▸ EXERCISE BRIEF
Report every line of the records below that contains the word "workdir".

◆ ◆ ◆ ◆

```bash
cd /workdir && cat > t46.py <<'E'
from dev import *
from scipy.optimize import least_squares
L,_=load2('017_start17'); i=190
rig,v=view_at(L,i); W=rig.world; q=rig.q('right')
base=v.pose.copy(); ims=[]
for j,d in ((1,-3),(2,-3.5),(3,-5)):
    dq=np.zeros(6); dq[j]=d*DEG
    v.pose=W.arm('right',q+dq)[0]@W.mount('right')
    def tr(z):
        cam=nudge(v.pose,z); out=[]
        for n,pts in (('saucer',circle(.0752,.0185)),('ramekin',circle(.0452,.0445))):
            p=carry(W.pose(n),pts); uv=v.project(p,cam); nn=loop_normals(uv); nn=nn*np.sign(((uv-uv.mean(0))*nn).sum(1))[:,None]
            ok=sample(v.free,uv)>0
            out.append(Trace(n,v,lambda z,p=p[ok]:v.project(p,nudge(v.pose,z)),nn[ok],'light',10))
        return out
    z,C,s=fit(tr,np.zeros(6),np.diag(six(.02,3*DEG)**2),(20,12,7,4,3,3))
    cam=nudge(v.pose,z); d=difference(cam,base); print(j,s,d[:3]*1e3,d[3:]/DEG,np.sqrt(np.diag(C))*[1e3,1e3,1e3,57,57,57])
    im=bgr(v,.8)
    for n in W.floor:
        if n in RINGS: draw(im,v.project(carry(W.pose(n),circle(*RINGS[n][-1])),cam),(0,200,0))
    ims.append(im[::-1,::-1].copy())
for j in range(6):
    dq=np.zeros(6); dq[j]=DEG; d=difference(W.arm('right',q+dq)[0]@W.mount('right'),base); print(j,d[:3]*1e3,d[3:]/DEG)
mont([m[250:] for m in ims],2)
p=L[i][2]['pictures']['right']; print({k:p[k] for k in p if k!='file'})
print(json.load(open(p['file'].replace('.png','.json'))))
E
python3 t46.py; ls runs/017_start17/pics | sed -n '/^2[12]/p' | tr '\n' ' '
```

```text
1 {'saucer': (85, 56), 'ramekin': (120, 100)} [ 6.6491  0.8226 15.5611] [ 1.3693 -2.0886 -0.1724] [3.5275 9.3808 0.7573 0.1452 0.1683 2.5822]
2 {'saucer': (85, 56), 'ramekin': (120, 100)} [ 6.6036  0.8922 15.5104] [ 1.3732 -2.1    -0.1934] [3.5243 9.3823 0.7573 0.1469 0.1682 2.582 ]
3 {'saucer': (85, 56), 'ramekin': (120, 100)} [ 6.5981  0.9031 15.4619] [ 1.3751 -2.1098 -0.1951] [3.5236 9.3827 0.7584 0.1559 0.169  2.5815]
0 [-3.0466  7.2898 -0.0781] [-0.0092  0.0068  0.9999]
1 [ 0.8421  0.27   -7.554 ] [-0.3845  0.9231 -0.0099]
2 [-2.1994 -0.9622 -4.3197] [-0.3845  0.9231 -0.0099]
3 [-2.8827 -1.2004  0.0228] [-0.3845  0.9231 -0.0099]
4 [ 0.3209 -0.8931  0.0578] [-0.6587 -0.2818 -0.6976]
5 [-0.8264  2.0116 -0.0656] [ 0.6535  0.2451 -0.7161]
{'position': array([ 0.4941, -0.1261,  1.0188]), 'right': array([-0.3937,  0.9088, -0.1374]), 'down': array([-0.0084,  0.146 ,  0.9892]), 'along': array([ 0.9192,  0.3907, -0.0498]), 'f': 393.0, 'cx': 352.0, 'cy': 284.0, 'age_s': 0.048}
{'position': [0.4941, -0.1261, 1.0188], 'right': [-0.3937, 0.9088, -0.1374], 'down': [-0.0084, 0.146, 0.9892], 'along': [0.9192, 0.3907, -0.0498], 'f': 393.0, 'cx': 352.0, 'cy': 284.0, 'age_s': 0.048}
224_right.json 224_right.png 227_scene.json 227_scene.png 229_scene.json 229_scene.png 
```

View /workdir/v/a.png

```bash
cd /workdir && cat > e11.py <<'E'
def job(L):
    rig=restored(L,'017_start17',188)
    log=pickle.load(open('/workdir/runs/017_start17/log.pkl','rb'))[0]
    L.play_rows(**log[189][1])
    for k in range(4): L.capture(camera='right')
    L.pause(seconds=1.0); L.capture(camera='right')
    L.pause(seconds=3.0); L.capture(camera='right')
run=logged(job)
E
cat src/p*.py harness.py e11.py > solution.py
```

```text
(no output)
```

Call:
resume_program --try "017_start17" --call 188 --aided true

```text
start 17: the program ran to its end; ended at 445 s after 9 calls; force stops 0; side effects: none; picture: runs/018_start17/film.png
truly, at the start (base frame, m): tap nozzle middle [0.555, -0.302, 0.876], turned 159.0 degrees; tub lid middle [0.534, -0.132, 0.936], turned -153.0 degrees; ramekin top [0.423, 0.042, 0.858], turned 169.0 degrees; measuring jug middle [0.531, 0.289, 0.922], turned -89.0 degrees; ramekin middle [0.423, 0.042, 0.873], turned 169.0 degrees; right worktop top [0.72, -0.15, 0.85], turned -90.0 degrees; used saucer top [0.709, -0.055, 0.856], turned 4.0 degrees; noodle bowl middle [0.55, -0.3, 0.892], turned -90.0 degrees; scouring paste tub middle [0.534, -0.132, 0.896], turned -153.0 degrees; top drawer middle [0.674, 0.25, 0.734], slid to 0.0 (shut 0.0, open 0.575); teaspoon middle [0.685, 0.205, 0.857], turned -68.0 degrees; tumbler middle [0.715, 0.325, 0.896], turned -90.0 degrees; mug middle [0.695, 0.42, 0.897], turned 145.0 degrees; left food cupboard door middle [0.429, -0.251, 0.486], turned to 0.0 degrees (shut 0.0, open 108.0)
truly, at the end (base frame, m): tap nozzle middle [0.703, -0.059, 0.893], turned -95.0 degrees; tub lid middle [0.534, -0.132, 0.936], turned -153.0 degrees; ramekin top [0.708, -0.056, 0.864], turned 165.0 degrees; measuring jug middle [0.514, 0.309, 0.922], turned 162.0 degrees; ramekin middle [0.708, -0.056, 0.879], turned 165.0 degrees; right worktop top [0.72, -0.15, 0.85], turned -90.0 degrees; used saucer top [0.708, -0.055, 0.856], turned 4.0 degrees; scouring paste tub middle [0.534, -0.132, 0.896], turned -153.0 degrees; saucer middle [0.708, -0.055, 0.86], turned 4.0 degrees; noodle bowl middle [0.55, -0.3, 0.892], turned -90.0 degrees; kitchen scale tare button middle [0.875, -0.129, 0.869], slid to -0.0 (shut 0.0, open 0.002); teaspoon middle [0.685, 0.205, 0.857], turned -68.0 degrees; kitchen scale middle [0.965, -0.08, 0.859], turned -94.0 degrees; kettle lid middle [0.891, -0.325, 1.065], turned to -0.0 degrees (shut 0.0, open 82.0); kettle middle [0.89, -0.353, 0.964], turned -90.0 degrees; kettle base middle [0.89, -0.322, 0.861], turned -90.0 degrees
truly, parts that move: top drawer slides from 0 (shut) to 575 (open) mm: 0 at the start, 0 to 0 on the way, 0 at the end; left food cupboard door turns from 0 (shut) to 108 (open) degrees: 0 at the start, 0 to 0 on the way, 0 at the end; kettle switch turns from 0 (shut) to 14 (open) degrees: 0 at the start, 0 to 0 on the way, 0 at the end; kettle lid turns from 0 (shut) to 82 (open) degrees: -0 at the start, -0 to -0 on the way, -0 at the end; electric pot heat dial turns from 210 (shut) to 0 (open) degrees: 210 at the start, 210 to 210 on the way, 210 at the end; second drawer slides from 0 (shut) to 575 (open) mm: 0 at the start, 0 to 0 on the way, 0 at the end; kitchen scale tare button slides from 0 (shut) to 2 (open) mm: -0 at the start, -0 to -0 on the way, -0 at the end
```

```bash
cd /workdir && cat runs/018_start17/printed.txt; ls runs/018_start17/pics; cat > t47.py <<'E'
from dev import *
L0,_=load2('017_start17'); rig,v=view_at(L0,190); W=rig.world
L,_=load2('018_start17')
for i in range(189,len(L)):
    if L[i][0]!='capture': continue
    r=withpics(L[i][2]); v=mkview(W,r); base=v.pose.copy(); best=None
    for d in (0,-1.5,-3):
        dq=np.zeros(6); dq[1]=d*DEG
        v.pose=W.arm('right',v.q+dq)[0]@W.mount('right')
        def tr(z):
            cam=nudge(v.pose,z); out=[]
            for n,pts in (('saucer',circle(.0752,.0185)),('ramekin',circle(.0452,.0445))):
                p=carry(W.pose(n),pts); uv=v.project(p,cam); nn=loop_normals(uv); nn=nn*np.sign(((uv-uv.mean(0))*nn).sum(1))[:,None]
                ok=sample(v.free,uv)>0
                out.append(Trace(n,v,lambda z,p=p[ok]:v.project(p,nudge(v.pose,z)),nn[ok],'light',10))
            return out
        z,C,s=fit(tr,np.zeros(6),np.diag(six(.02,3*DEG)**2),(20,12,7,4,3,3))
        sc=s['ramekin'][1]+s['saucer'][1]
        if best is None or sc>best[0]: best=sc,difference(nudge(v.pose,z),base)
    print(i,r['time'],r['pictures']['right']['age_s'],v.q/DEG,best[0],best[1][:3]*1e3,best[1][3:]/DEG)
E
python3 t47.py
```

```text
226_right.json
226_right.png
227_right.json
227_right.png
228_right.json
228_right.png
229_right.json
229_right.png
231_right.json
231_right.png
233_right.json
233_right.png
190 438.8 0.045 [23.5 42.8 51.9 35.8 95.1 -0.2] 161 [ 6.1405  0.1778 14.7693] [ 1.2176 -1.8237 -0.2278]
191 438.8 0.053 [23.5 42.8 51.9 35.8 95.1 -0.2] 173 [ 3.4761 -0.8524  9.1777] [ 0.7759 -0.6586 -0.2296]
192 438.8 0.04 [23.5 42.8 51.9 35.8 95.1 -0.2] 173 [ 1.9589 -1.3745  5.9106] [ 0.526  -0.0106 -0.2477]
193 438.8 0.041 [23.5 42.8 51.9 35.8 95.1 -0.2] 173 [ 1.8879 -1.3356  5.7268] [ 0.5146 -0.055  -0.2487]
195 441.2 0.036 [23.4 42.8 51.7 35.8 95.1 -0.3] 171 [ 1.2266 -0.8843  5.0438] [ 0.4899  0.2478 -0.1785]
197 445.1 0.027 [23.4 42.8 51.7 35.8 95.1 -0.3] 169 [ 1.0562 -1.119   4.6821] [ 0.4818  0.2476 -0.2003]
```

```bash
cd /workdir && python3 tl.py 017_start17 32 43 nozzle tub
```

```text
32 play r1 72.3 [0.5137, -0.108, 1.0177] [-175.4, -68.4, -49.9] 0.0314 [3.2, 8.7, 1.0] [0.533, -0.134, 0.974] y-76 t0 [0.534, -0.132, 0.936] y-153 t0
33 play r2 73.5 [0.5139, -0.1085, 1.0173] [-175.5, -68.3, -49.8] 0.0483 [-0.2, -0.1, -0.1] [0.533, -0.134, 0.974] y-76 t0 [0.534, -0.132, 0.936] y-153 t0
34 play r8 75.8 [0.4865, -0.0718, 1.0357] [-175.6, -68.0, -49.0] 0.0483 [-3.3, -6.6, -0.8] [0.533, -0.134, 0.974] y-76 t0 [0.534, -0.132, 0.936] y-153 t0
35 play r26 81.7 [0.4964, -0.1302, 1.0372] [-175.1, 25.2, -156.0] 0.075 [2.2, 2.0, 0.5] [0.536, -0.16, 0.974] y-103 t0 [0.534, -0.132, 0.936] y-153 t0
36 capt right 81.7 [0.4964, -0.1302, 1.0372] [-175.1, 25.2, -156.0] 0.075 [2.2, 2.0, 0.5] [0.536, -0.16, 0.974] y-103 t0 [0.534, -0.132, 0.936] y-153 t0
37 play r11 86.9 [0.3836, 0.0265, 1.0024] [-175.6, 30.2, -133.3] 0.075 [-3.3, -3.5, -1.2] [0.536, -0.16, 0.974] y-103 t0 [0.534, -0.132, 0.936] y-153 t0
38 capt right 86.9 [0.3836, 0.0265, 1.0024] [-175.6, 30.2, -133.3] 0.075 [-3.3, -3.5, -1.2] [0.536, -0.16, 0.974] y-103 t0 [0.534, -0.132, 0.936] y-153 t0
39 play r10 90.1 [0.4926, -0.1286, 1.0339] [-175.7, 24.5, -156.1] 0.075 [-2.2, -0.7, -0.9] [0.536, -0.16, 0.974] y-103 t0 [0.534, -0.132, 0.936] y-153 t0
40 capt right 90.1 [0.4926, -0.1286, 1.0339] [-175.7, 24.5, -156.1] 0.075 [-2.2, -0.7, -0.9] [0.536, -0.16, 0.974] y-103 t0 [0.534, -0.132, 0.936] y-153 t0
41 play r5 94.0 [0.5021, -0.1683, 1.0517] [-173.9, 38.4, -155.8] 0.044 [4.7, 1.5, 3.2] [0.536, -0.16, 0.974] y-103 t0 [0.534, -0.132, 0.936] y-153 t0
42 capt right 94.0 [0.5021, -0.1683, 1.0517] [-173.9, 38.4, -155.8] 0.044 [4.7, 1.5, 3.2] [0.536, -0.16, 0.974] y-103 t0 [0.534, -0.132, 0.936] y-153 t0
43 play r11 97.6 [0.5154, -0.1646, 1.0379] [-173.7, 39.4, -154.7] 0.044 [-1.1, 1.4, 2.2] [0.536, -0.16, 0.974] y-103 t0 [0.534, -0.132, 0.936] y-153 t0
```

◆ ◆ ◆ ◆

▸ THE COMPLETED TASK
cd /workdir && cat > t46.py <<'E'
View /workdir/v/a.png
cd /workdir && cat > e11.py <<'E'
    log=pickle.load(open('/workdir/runs/017_start17/log.pkl','rb'))[0]
cd /workdir && cat runs/018_start17/printed.txt; ls runs/018_start17/pics; cat > t47.py <<'E'
cd /workdir && python3 tl.py 017_start17 32 43 nozzle tub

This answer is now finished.